The objective of this study was to assess factors associated with LEA in people mono-infected with HIV or co-infected with HBV/HCV in Kinshasa. Analysis of our patient samples showed that 22.8% were positive for HBsAg, although this seroprevalence is higher than that found by other authors in Africa, India, and Brazil, and by one other study from the Democratic Republic of the Congo, with seroprevalences in the range 8%–15%.8–16 The difference between theirs and our findings could be explained by our small study population and the fact that we used a more sensitive test. Only 1.7% of our patients had anti-HCV positive serology. This agrees with data from the literature which classify sub-Saharan Africa as a region with a low prevalence of HCV infection.17,18 On the other hand, Okoroiwu et al. recorded 8.7% patients with hepatitis C antibodies,15 and Mendes-Corrêa et al., in Brazil, found 17.7%.8 The prevalence of triple HIV-viral HBV and HCV infection was 0.6% (n=1), quite close to that of Platt et al. in Nigeria which was 1%,10 and Mendes-Corrêa et al. found 1.8%.8 On the other hand, this prevalence is extremely lower than that described in most studies which show a wide range of prevalences as high as 90% and as low as 10%. Still, DNA testing for HBV is necessary since the outcome for these patients has not been clearly defined.6,19–22

No statistical significance in the LEA rate was noted between HIV patients with or without HBV/ HCV co-infection.
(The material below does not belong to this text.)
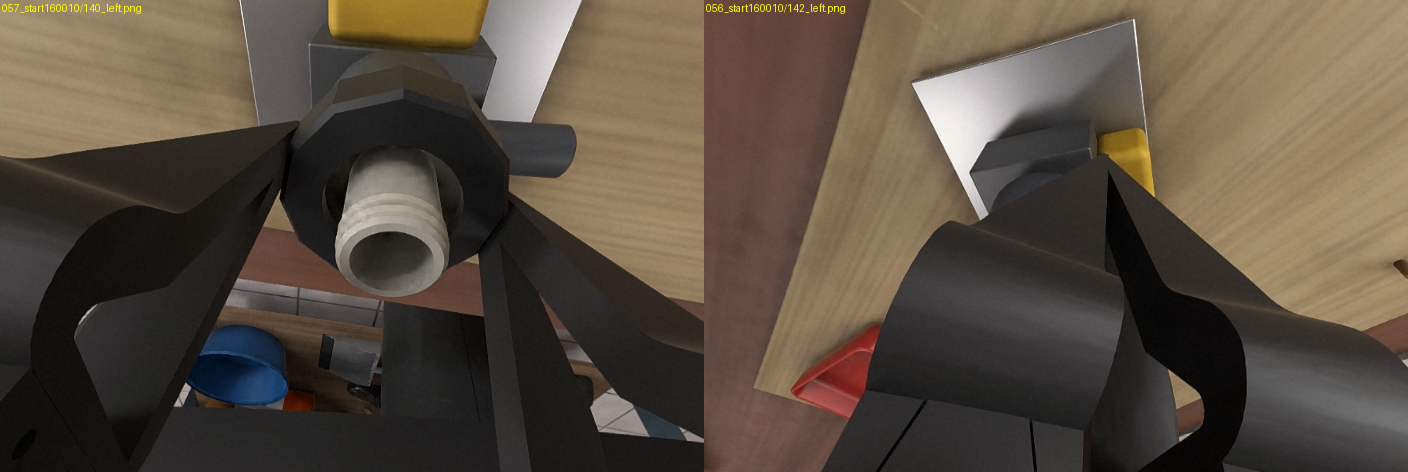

The LEA observed in our study may be explained by the fact that over 70% of our patients were on antiretroviral treatment containing a protease inhibitor, and the duration of HIV was at least 3 years. Our results were in agreement with the literature, since LEA increases with the duration of ARV treatment and in the presence of HBV and/or HCV co-infection. The LEA are higher in cases of triple therapy including a protease inhibitor and/or a non-nucleoside reverse transcriptase inhibitor, as compared to dual therapy with reverse transcriptase inhibitors.23–26

Univariate analysis revealed that the patient’s age, clinical stage of infection, duration of HIV infection, and CD4 T cell count were all associated with LEA; however, logistic regression showed that patient age, duration of HIV infection, and CD4 T cell count remained associated with LEA, while the clinical stage of infection did not. The association between LEA and advancing age has been shown in the literature.27 In older patients (≥50 years), there is an increase in the muscle enzyme creatinine kinase that accelerates muscle lysis. This muscle lysis is accentuated in the presence of HIV–HBV/HCV co-infection, thus leading to LEA.27 Extremely low CD4 T cell values are associated with the presence of opportunistic infections, which, after treatment, lead to immune reconstitution syndrome. This resumption of immunity is the basis of inflammation at the sites of opportunistic infections. In patients co-infected with HCV and HBV, the syndrome manifests as elevated levels of the SGOT and SGPT liver enzymes.28

CONCLUSIONS

Since HIV infection may be associated with hepatitis B and/or hepatitis C infection, this could alter the natural course of HIV infection and lead to complications such as LEA. Still, LEA was as common in patients mono-infected with HIV as in those with HIV and HBV and/or HCV co-infection. Factors associated with LEA were advanced age, duration of HIV infection, and low CD4 T cell count.